JSC: What kinds of questions would you recommend parents ask teachers about curriculum? How can parents and teachers unite to combat mindless standardization?
SO: I am serious about advocating a Happiness Index. There was an item in the New York Times a few months back. McDonald's and Kentucky Fried Chicken are sponsoring research to find out answers to such questions as Are cows ever happy? Do pigs feel pain? What do chickens really want? Putting aside for the moment, the question of whether McDonald's and KFC are being disingenuous. Just consider that these questions are no longer asked about children in school. The fact that it is inconceivable to imagine the current U. S. Department of Education or any politician sponsoring research to find out answers to such questions as Are 7th graders ever happy? What do 8th graders really want? should give parents and teachers pause.
Why isn't a child's Happiness Index taken as seriously as her algebra score? Why don't we ask kids, What do you really want? Ask that—and then shut up and listen to the answer.
These questions are neither frivolous nor rhetorical. The corporate call for high standards and No Child Left Behind's number crunching steal away childhood, setting schools on a course that will produce angry children who grow up to be adults whose values are skewed and who are mad as hell to boot.
Some food retailers have introduced labels indicating that an animal "was raised with care." Can schools do any less? Every teacher, every year, must be able to testify that every child was educated with care.

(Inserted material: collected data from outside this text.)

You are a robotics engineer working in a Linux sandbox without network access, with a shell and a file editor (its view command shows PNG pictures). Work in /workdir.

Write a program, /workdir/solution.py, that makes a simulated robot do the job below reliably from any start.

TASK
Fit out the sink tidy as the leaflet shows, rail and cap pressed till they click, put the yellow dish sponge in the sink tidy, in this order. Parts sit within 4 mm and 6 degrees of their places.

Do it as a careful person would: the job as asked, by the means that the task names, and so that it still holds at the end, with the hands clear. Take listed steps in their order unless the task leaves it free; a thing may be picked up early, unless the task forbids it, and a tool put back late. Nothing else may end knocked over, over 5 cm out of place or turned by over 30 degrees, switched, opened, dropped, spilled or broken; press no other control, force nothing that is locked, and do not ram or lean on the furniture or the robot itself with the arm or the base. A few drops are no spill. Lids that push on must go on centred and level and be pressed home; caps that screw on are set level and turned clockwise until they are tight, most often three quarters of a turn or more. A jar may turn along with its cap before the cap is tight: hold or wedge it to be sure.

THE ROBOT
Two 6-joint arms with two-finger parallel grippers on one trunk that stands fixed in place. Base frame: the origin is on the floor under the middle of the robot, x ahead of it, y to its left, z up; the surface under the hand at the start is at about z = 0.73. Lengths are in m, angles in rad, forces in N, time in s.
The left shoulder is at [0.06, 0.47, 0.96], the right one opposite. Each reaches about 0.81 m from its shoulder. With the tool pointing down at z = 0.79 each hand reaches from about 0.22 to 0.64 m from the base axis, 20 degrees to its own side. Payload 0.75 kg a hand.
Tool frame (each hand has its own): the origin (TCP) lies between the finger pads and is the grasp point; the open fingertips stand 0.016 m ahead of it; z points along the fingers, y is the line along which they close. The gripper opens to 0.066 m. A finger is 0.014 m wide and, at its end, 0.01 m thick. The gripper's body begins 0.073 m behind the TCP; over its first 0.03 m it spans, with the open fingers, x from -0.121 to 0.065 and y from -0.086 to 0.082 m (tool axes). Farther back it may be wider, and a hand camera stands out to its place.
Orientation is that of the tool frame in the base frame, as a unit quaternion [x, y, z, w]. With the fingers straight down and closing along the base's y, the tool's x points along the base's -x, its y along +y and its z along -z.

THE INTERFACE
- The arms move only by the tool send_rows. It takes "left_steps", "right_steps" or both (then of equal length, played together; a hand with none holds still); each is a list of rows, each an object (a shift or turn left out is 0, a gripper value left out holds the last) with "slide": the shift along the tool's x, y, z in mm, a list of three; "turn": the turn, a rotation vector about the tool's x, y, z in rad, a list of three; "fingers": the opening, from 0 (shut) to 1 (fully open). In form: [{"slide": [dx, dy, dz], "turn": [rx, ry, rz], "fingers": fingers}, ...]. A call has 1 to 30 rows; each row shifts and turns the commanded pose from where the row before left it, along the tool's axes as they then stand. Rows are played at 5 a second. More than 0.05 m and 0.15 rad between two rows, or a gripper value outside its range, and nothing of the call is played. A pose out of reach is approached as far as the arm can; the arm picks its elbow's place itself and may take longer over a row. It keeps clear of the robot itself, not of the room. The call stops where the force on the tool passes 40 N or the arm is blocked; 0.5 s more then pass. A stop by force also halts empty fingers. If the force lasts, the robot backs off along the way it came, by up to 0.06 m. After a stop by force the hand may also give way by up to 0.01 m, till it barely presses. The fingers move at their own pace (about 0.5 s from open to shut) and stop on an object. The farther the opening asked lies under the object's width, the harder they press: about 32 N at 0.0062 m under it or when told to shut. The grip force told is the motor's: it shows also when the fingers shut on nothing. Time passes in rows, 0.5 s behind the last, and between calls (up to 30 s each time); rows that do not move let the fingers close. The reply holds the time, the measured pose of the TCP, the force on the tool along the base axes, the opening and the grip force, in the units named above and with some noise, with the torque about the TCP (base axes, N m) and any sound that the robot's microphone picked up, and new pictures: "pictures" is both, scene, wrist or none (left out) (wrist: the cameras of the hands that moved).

JSC: Auditing a recent graduate-level Education class, I was mortified by the extent to which participants themselves—fellow teachers and future teachers—modeled lax and glib attitudes they would probably deplore in their own classrooms. How does working as educators oblige us to model habits of openness, generosity, and depth in the world of adults?
SO: I think the scariest realization I had as a teacher is that you teach who you are. Every minute of the day, kids are watching—and learning—from your every response. And the very intense and difficult environment that school is offers plenty of opportunity to react badly. I learned this very early in my career. After Christmas break, half a dozen 7th graders classified as "tough" came to class, proudly brandishing fountain pens. That had been their gift request—a writing implement like their teacher's. If they were so intent about my pen, what else were they noticing?
When I taught 3rd grade, Jennifer came into class crying because she realized she'd forgotten her house key. This latch-key child was very aware that her mother couldn't miss work; she knew her mother depended on her to go home promptly after school and call. We were both aware of the -30 degree weather outside. I hugged Jennifer, wrote a note to the secretary asking for permission for her to use the phone. "Call Mom and see if she has a solution. Tell her I'll wait here with you until she gets off work if that's necessary."
Jennifer returned with the news that Mom had arranged for her to go to a friend's house after school. I said, "Your mom is terrific" and turned back to classroom business.
The next day Jennifer said, "My mom says 'thank you.'"
"For saying she's terrific."
This incident still gives me chills. The classroom is always hectic at the beginning of the day; the school secretary was a dragon and I had to write a subservient, ingratiating note. I could have snapped, "Next time, remember your key" or just "OK, get to work." That such an almost careless remark could have such import made me realize how important all teacher remarks are.
My other proof comes from the Metropolitan Diary section of the New York Times, where every Monday they offer human interest anecdotes about life in the City. After making an (illegal) right turn on a red light, a woman was pulled over by a traffic cop. He handed back her papers, advising her to drive carefully. She blurted out, "Aren't you going to give me a ticket?"
He looked at her. "You were my first grade teacher."
I spent three days listing my students who probably would give me a ticket and those who wouldn't. I think it's not a bad image for teachers to look at every student as a probable traffic cop.